Once upon a time before cost cutting and profit maximizing kicked working closely with cities and the private sector in communities to the curb along with safety standards, PG&E had local area managers that were ombudsmen of sorts to make sure the country’s largest for-profit utility didn’t lose touch with the people they serve.
As PG&E structured this bankruptcy as well as its last one it is clear they serve Wall Street hedge funds first and foremost and then the little investors and customers.
PG&E’s self-indulging corporate hierarchy long ago abandoned the old model of being steady and reliable in a bid to reach for 20 percent and higher returns instead of the 11.5 percent profits the state guarantees them when the CPUC blesses rate increases. Their bid to play Enron’s game crashed the utility the first time it landed in bankruptcy court. Their betrayal of public trust by being granted a public protected monopoly with guaranteed profits by letting infrastructure deteriorate to avoid spending money they could then pocket put them back in bankruptcy court.
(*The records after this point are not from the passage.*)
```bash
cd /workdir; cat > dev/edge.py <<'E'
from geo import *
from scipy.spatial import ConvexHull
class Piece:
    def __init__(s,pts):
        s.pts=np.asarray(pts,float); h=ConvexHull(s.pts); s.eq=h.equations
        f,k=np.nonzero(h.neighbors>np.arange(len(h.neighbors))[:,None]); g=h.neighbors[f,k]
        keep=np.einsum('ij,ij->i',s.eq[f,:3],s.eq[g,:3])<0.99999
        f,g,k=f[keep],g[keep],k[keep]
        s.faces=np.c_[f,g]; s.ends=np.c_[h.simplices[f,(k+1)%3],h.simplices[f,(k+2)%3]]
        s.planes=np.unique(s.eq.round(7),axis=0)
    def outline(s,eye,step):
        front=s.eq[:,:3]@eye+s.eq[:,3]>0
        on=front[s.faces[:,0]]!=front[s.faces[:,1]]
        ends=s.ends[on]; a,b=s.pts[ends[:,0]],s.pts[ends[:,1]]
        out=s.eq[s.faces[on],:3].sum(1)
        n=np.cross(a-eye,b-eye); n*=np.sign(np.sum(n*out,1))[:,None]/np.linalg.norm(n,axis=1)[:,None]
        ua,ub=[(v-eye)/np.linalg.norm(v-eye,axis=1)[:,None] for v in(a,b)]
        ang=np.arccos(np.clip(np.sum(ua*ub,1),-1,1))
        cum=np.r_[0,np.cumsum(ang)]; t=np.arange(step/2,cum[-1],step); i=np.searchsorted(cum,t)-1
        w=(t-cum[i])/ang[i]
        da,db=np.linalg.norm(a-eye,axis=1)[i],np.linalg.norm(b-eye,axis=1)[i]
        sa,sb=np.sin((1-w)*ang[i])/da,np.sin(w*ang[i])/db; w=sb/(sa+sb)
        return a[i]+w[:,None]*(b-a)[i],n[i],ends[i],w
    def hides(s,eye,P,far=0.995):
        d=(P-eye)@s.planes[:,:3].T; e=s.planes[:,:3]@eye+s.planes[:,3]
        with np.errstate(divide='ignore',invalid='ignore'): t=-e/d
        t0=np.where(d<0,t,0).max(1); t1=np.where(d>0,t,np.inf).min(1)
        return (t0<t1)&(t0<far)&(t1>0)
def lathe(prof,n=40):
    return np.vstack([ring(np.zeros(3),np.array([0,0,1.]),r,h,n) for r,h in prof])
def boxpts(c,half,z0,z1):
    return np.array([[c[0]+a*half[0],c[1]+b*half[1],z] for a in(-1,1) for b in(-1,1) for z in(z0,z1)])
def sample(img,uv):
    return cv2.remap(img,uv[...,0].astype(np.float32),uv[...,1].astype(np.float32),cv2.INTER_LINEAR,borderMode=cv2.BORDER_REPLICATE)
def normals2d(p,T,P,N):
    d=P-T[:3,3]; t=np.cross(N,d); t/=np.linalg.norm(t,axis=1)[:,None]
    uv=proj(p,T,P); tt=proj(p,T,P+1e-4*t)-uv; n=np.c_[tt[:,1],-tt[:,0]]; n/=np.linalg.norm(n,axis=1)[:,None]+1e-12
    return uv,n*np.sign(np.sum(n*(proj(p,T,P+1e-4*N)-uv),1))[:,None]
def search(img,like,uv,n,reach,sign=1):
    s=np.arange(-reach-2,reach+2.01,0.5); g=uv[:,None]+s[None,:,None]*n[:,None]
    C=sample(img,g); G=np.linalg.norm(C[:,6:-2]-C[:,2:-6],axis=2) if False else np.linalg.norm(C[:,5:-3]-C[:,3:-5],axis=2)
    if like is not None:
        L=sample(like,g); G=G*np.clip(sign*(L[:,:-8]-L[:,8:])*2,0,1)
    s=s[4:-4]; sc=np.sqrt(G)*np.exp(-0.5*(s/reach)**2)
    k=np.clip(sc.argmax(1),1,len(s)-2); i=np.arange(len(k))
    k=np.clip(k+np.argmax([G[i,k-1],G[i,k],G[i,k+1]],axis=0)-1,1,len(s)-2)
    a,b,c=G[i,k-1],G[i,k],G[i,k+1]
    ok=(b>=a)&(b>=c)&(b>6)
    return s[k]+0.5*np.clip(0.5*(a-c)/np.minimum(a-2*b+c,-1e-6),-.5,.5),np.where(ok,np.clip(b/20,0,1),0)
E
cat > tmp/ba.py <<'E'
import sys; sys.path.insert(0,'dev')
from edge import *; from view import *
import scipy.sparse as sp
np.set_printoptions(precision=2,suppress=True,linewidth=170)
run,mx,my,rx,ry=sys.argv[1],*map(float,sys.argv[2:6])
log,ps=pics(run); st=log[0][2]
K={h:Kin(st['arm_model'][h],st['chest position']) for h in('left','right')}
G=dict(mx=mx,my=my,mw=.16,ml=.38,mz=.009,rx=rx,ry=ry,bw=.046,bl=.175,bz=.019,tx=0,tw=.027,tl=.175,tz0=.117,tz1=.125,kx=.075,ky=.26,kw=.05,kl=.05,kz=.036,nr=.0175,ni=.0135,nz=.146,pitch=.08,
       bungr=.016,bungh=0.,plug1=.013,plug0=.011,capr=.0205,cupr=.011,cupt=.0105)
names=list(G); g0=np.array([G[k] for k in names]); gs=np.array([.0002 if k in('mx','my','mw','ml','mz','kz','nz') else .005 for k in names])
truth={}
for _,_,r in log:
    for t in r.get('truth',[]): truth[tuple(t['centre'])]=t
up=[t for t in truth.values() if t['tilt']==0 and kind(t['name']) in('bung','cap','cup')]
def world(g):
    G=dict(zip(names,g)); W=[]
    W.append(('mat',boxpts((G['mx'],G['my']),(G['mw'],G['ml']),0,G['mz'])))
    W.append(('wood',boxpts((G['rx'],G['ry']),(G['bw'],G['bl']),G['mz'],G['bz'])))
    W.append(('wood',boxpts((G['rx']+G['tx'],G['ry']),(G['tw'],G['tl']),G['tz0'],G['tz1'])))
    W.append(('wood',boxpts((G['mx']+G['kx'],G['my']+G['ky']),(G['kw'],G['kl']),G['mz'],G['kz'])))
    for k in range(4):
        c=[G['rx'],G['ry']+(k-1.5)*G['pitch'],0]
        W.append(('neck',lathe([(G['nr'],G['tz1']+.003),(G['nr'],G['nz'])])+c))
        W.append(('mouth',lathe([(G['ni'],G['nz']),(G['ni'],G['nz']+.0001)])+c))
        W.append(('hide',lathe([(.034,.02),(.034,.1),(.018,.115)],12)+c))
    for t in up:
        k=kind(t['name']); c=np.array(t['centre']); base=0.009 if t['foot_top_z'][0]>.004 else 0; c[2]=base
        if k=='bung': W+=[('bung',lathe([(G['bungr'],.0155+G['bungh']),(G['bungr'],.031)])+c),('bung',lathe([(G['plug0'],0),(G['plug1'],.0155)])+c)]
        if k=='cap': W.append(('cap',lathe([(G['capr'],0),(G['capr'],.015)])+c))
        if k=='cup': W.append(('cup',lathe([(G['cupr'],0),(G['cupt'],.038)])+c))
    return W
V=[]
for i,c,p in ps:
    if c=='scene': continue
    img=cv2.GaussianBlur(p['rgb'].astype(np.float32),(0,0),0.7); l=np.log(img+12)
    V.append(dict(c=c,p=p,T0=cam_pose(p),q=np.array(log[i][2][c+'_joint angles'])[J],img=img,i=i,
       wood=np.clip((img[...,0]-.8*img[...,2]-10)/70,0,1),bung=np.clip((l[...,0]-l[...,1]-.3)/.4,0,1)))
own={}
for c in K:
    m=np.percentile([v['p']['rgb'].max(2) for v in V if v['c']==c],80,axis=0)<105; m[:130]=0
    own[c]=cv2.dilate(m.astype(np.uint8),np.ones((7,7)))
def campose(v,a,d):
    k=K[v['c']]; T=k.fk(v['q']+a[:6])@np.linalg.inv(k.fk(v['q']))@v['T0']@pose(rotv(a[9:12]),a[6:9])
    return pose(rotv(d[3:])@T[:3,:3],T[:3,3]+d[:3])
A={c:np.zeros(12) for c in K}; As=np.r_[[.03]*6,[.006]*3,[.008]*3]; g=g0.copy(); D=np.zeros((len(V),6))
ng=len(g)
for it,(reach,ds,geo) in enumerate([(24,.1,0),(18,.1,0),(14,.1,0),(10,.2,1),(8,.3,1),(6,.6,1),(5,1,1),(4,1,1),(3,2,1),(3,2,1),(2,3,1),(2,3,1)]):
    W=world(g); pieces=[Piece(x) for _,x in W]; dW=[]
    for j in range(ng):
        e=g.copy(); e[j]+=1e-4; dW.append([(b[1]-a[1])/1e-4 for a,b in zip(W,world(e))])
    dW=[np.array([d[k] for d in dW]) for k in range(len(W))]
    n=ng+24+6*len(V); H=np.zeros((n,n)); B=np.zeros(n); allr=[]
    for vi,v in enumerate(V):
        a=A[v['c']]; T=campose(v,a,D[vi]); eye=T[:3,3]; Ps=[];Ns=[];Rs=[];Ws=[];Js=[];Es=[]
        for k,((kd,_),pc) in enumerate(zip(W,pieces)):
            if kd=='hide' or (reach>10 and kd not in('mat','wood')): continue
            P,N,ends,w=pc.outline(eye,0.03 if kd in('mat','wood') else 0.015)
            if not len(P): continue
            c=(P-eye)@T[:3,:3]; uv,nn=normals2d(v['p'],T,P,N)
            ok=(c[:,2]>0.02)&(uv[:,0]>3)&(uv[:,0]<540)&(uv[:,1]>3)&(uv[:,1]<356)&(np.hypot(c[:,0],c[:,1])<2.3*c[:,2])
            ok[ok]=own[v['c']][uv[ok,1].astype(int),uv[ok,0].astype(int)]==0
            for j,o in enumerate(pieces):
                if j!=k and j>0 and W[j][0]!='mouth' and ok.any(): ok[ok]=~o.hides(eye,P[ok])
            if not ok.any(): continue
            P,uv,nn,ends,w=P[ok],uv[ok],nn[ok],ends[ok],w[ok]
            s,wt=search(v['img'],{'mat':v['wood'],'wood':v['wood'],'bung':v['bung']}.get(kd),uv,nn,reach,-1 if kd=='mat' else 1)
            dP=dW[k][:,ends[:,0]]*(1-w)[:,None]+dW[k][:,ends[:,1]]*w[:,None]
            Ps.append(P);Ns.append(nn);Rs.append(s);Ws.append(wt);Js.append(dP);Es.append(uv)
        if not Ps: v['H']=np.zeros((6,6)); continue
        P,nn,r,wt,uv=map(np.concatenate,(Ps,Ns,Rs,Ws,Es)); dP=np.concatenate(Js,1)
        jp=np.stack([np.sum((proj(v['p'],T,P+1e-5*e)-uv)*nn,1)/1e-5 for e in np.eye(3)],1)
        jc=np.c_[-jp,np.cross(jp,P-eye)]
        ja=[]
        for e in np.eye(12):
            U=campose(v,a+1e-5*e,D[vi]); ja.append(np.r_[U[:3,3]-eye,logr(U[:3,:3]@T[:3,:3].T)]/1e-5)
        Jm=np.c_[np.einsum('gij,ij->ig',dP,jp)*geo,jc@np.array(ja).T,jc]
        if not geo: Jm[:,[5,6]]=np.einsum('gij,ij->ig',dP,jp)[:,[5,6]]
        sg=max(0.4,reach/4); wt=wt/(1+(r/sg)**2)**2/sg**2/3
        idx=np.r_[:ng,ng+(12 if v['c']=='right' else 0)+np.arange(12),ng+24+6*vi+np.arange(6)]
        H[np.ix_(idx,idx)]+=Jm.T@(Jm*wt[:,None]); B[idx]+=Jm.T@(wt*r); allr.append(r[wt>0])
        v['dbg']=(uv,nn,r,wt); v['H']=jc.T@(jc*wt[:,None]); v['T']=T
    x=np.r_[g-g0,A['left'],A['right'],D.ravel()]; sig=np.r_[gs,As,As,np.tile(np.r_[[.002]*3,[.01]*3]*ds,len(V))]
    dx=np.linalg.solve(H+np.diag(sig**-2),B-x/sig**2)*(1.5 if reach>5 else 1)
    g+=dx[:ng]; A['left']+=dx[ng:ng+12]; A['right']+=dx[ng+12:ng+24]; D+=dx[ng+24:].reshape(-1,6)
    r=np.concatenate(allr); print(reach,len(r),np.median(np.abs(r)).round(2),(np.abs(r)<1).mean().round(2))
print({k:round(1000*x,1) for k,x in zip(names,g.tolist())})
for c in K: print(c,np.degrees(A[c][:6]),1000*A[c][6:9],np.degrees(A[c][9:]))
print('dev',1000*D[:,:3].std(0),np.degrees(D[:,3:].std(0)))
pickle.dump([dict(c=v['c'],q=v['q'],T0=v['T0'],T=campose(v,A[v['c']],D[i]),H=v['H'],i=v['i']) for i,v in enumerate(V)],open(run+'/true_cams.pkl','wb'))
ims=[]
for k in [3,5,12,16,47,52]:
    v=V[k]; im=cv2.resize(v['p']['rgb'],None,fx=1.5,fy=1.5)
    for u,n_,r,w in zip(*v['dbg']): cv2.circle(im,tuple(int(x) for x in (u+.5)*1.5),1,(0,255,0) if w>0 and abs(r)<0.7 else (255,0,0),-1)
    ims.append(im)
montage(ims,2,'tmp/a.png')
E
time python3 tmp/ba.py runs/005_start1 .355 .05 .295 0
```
Where was the indignation backed up with a solid threat at the State Capitol on Thursday? This is a company that irresponsibly gambled in the energy markets to deliver its ratepayers the most expensive electricity in the land, has blown up or burned down at least 10,000 homes and other structures, helped kill 130 people, wiped out thousands of families’ belongings, and intentionally plunged millions into darkness for days.
Yet our elected leaders weren’t enraged. They were docile as usual, probably thinking of how they appreciate PG&E’s campaign contributions and rubbing shoulders with the utility’s brass at a retreat in Hawaii.
If Sacramento isn’t going to do 16 million Californians a favor by taking over the company’s electrical service and then allowing smaller non-profit regional and/or local agencies to divvy it up into smaller and more responsive entities, they could at least make sure PG&E doesn’t profit from its wanton destruction of property and lives.
A good place to start is to make sure that extra $90 we are all going to be paying starting next year to get PG&E out of their latest mess is cutback to $79. That would reflect the cost of the safety work they are doing minus the guaranteed 11.5 percent return that is basically a profit.
If course if they do that, the hedge fund people would pull out of the bankruptcy deal, collapse the company and force the state to actually do something to address the clear and present danger PG&E poses to lives, property, and the Northern California economy. If PG&E is granted $6 billion in rate hikes to get their system they diverted money for years back up to par with SMUD and other public power providers, that is a guaranteed $660 million return for hedge fund investors.
Unlike the economic damage caused by COVID-19 and looting that will eventually fade away, the carnage PG&E creates is with us 24/7, 365 days a year.